Spring ,2002. We have friends that are well known, published artists. Hubby did some computer work for them and wouldn't take anything in payment. He was at their house one day when his briefcase spilled, and out came about 30 pictures of Dolly. He was doing test shots and lighting tests (he's a photographer) and Dolly was such a willing subject. When Michelle saw them she teared up "OH! Is that......(whispering) her?" Brian siad yes and how much he missed her every day. Michelle is an animal lover ehrself, she has 3 or 4 cats, and then about 6 to 12 dogs at any given time, mini-goats and then her horses. She took about a dozen pictues of Dolly and asked Brian if she could "hold on to" them for a while. He was puzzled but said "sure". Christmas 2002...Brian let me open a HUGE, semi-flat gift early..............it was my baby girl, in full size and color..........looking at me with those huge, sad brown eyes. You could see every hair....every "rosette" where her red swirled into the white flame on her chest. I sat for about 2 hours just stroking the painting and crying. I had her urn in my lap too. She was home...........my baby was home for Christmas.
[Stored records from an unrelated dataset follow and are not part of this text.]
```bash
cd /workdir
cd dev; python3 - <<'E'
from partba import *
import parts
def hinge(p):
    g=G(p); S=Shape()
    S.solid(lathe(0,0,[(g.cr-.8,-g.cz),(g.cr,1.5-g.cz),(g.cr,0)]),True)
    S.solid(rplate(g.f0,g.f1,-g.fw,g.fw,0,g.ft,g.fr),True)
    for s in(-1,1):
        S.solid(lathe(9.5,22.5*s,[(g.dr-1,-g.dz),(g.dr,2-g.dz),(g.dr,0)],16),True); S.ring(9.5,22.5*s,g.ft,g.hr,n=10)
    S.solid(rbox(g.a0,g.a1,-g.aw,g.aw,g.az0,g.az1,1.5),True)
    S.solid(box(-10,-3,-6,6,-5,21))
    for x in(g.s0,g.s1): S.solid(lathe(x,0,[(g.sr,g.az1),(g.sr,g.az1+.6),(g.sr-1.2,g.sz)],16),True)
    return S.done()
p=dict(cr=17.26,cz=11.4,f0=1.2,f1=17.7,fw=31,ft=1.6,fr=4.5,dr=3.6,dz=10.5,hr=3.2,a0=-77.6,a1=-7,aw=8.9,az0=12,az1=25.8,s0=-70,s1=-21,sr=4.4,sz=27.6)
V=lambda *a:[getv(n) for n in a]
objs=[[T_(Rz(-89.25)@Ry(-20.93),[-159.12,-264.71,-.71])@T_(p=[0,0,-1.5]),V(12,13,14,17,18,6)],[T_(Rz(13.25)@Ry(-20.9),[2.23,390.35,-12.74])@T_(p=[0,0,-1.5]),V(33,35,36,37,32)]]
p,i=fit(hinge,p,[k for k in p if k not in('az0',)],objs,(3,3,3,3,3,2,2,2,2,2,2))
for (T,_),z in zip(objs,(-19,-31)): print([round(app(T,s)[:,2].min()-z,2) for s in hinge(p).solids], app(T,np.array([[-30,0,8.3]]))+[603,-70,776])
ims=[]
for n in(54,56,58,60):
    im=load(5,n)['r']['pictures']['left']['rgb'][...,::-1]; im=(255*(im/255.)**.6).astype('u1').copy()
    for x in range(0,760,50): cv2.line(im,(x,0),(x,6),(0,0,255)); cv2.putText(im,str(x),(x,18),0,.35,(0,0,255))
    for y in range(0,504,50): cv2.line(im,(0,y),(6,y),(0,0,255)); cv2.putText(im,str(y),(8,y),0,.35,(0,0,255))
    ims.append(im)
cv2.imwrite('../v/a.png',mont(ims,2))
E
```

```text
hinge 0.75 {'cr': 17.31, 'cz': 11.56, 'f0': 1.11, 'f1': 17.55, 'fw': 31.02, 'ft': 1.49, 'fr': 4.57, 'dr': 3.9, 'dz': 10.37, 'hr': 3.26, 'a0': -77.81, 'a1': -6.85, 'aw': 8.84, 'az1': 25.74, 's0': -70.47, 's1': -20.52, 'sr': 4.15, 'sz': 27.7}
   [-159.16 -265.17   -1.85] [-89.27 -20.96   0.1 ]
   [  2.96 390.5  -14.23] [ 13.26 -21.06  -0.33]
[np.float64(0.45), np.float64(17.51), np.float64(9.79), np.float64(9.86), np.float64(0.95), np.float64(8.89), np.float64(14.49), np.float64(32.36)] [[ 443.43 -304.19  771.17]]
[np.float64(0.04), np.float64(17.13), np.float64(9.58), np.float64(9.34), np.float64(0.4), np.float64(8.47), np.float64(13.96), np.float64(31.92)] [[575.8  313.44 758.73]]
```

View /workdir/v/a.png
Nothing is the same anymore...........nothing ever will be.......and I'm dreading the day that Alex and Skooter leave us. Alex just turned 10 in June, and thankfully she's always been in WONDERUFL health! We celebrated Skooter's 7th birthday on the 4th of July this year. He's been with me 6 years and every day I'm paralized with the fear someone will come up to me and say "Hey! That's MY dog! What are you doing with him?" After loosing one so quickly I can't do it again!